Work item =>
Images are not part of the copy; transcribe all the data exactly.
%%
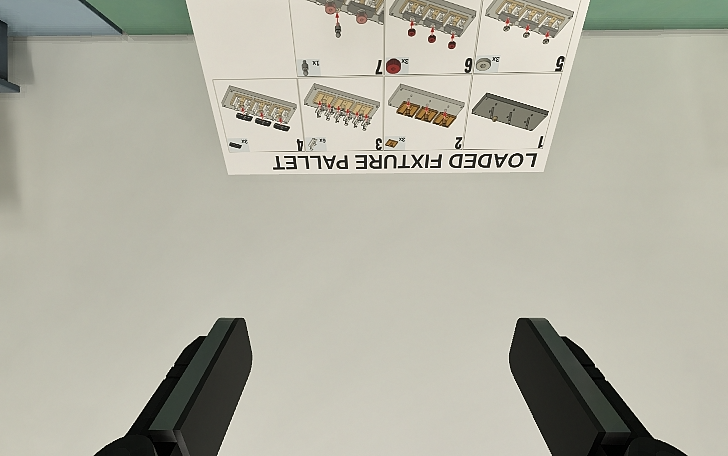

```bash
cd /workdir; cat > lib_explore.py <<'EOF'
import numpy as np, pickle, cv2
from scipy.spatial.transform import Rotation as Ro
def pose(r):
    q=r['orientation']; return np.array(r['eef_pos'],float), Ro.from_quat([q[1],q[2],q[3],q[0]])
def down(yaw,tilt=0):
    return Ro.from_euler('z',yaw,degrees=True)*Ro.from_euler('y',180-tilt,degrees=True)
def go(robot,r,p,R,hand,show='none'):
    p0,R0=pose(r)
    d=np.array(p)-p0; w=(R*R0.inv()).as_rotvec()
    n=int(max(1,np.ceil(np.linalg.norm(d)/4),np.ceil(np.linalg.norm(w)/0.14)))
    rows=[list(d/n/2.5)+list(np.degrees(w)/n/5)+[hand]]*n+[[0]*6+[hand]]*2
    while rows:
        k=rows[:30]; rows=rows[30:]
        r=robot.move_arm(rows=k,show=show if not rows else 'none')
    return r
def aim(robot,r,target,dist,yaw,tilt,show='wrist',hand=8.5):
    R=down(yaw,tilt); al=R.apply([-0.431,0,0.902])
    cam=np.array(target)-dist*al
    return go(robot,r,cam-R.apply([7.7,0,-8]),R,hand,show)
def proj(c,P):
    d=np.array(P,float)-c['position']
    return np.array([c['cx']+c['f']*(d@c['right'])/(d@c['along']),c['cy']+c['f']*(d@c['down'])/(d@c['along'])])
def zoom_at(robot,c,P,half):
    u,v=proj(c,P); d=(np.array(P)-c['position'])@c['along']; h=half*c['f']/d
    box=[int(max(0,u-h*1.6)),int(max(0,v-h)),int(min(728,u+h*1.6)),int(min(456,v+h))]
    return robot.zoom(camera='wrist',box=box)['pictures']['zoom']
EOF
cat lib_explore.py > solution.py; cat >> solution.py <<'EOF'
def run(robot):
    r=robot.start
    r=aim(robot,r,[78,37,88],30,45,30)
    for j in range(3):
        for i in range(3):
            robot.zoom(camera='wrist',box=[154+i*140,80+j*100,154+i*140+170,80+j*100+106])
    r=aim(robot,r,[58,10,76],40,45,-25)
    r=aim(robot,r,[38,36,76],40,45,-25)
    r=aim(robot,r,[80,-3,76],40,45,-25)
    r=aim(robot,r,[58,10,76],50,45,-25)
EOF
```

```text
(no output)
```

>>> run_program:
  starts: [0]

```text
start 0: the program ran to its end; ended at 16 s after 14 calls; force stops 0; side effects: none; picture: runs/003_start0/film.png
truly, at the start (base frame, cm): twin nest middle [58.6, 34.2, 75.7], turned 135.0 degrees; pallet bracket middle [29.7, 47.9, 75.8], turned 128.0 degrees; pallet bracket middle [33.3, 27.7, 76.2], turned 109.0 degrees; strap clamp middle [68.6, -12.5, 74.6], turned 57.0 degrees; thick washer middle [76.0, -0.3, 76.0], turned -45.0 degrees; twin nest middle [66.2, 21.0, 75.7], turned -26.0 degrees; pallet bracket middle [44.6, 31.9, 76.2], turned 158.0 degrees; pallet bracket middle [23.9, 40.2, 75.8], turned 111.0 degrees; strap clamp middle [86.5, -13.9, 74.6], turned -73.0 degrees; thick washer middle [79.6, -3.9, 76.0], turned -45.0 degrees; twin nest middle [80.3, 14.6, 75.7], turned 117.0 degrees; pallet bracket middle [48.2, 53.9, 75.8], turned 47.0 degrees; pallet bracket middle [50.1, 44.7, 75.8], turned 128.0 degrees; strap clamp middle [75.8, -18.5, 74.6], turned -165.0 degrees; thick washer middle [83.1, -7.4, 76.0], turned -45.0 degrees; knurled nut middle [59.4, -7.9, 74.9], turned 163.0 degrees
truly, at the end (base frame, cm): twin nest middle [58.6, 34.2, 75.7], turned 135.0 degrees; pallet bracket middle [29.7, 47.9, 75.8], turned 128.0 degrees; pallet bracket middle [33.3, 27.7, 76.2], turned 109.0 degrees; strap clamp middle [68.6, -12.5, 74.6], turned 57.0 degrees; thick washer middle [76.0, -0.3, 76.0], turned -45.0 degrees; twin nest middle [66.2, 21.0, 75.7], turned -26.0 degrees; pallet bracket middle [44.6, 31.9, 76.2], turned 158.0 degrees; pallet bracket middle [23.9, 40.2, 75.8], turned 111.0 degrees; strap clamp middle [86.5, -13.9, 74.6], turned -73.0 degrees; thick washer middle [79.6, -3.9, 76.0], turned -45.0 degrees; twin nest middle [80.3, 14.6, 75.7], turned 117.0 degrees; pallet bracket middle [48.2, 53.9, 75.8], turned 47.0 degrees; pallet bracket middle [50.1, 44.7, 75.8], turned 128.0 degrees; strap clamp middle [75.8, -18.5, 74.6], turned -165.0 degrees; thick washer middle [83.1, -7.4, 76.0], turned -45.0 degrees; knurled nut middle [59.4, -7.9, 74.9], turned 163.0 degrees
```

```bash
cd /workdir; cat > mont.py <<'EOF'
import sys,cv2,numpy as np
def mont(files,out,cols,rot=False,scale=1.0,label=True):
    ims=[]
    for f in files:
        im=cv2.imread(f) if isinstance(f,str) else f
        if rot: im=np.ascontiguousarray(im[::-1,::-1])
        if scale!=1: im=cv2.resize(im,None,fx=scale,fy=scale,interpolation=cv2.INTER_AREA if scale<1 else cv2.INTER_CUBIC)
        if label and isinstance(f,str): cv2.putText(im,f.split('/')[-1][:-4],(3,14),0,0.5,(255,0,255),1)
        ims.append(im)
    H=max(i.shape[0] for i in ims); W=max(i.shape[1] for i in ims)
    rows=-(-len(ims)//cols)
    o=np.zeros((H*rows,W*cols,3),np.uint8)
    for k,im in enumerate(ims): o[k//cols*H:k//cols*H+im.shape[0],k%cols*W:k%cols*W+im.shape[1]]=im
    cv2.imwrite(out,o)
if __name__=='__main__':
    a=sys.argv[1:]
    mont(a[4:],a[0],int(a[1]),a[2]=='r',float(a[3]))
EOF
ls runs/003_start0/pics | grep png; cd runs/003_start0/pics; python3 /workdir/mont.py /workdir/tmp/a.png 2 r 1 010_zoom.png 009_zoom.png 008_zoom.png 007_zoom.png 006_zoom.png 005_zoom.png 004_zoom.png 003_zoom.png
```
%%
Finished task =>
```bash
cd /workdir; cat > lib_explore.py <<'EOF'
import numpy as np, pickle, cv2
from scipy.spatial.transform import Rotation as Ro
def pose(r):
    q=r['orientation']; return np.array(r['eef_pos'],float), Ro.from_quat([q[1],q[2],q[3],q[0]])
def down(yaw,tilt=0):
    return Ro.from_euler('z',yaw,degrees=True)*Ro.from_euler('y',180-tilt,degrees=True)
def go(robot,r,p,R,hand,show='none'):
    p0,R0=pose(r)
    d=np.array(p)-p0; w=(R*R0.inv()).as_rotvec()
    n=int(max(1,np.ceil(np.linalg.norm(d)/4),np.ceil(np.linalg.norm(w)/0.14)))
    rows=[list(d/n/2.5)+list(np.degrees(w)/n/5)+[hand]]*n+[[0]*6+[hand]]*2
    while rows:
        k=rows[:30]; rows=rows[30:]
        r=robot.move_arm(rows=k,show=show if not rows else 'none')
    return r
def aim(robot,r,target,dist,yaw,tilt,show='wrist',hand=8.5):
    R=down(yaw,tilt); al=R.apply([-0.431,0,0.902])
    cam=np.array(target)-dist*al
    return go(robot,r,cam-R.apply([7.7,0,-8]),R,hand,show)
def proj(c,P):
    d=np.array(P,float)-c['position']
    return np.array([c['cx']+c['f']*(d@c['right'])/(d@c['along']),c['cy']+c['f']*(d@c['down'])/(d@c['along'])])
def zoom_at(robot,c,P,half):
    u,v=proj(c,P); d=(np.array(P)-c['position'])@c['along']; h=half*c['f']/d
    box=[int(max(0,u-h*1.6)),int(max(0,v-h)),int(min(728,u+h*1.6)),int(min(456,v+h))]
    return robot.zoom(camera='wrist',box=box)['pictures']['zoom']
EOF
cat lib_explore.py > solution.py; cat >> solution.py <<'EOF'
def run(robot):
    r=robot.start
    r=aim(robot,r,[78,37,88],30,45,30)
    for j in range(3):
        for i in range(3):
            robot.zoom(camera='wrist',box=[154+i*140,80+j*100,154+i*140+170,80+j*100+106])
    r=aim(robot,r,[58,10,76],40,45,-25)
    r=aim(robot,r,[38,36,76],40,45,-25)
    r=aim(robot,r,[80,-3,76],40,45,-25)
    r=aim(robot,r,[58,10,76],50,45,-25)
EOF
```

```text
(no output)
```

>>> run_program:
  starts: [0]

```text
start 0: the program ran to its end; ended at 16 s after 14 calls; force stops 0; side effects: none; picture: runs/003_start0/film.png
truly, at the start (base frame, cm): twin nest middle [58.6, 34.2, 75.7], turned 135.0 degrees; pallet bracket middle [29.7, 47.9, 75.8], turned 128.0 degrees; pallet bracket middle [33.3, 27.7, 76.2], turned 109.0 degrees; strap clamp middle [68.6, -12.5, 74.6], turned 57.0 degrees; thick washer middle [76.0, -0.3, 76.0], turned -45.0 degrees; twin nest middle [66.2, 21.0, 75.7], turned -26.0 degrees; pallet bracket middle [44.6, 31.9, 76.2], turned 158.0 degrees; pallet bracket middle [23.9, 40.2, 75.8], turned 111.0 degrees; strap clamp middle [86.5, -13.9, 74.6], turned -73.0 degrees; thick washer middle [79.6, -3.9, 76.0], turned -45.0 degrees; twin nest middle [80.3, 14.6, 75.7], turned 117.0 degrees; pallet bracket middle [48.2, 53.9, 75.8], turned 47.0 degrees; pallet bracket middle [50.1, 44.7, 75.8], turned 128.0 degrees; strap clamp middle [75.8, -18.5, 74.6], turned -165.0 degrees; thick washer middle [83.1, -7.4, 76.0], turned -45.0 degrees; knurled nut middle [59.4, -7.9, 74.9], turned 163.0 degrees
truly, at the end (base frame, cm): twin nest middle [58.6, 34.2, 75.7], turned 135.0 degrees; pallet bracket middle [29.7, 47.9, 75.8], turned 128.0 degrees; pallet bracket middle [33.3, 27.7, 76.2], turned 109.0 degrees; strap clamp middle [68.6, -12.5, 74.6], turned 57.0 degrees; thick washer middle [76.0, -0.3, 76.0], turned -45.0 degrees; twin nest middle [66.2, 21.0, 75.7], turned -26.0 degrees; pallet bracket middle [44.6, 31.9, 76.2], turned 158.0 degrees; pallet bracket middle [23.9, 40.2, 75.8], turned 111.0 degrees; strap clamp middle [86.5, -13.9, 74.6], turned -73.0 degrees; thick washer middle [79.6, -3.9, 76.0], turned -45.0 degrees; twin nest middle [80.3, 14.6, 75.7], turned 117.0 degrees; pallet bracket middle [48.2, 53.9, 75.8], turned 47.0 degrees; pallet bracket middle [50.1, 44.7, 75.8], turned 128.0 degrees; strap clamp middle [75.8, -18.5, 74.6], turned -165.0 degrees; thick washer middle [83.1, -7.4, 76.0], turned -45.0 degrees; knurled nut middle [59.4, -7.9, 74.9], turned 163.0 degrees
```

```bash
cd /workdir; cat > mont.py <<'EOF'
import sys,cv2,numpy as np
def mont(files,out,cols,rot=False,scale=1.0,label=True):
    ims=[]
    for f in files:
        im=cv2.imread(f) if isinstance(f,str) else f
        if rot: im=np.ascontiguousarray(im[::-1,::-1])
        if scale!=1: im=cv2.resize(im,None,fx=scale,fy=scale,interpolation=cv2.INTER_AREA if scale<1 else cv2.INTER_CUBIC)
        if label and isinstance(f,str): cv2.putText(im,f.split('/')[-1][:-4],(3,14),0,0.5,(255,0,255),1)
        ims.append(im)
    H=max(i.shape[0] for i in ims); W=max(i.shape[1] for i in ims)
    rows=-(-len(ims)//cols)
    o=np.zeros((H*rows,W*cols,3),np.uint8)
    for k,im in enumerate(ims): o[k//cols*H:k//cols*H+im.shape[0],k%cols*W:k%cols*W+im.shape[1]]=im
    cv2.imwrite(out,o)
if __name__=='__main__':
    a=sys.argv[1:]
    mont(a[4:],a[0],int(a[1]),a[2]=='r',float(a[3]))
EOF
ls runs/003_start0/pics | grep png; cd runs/003_start0/pics; python3 /workdir/mont.py /workdir/tmp/a.png 2 r 1 010_zoom.png 009_zoom.png 008_zoom.png 007_zoom.png 006_zoom.png 005_zoom.png 004_zoom.png 003_zoom.png
```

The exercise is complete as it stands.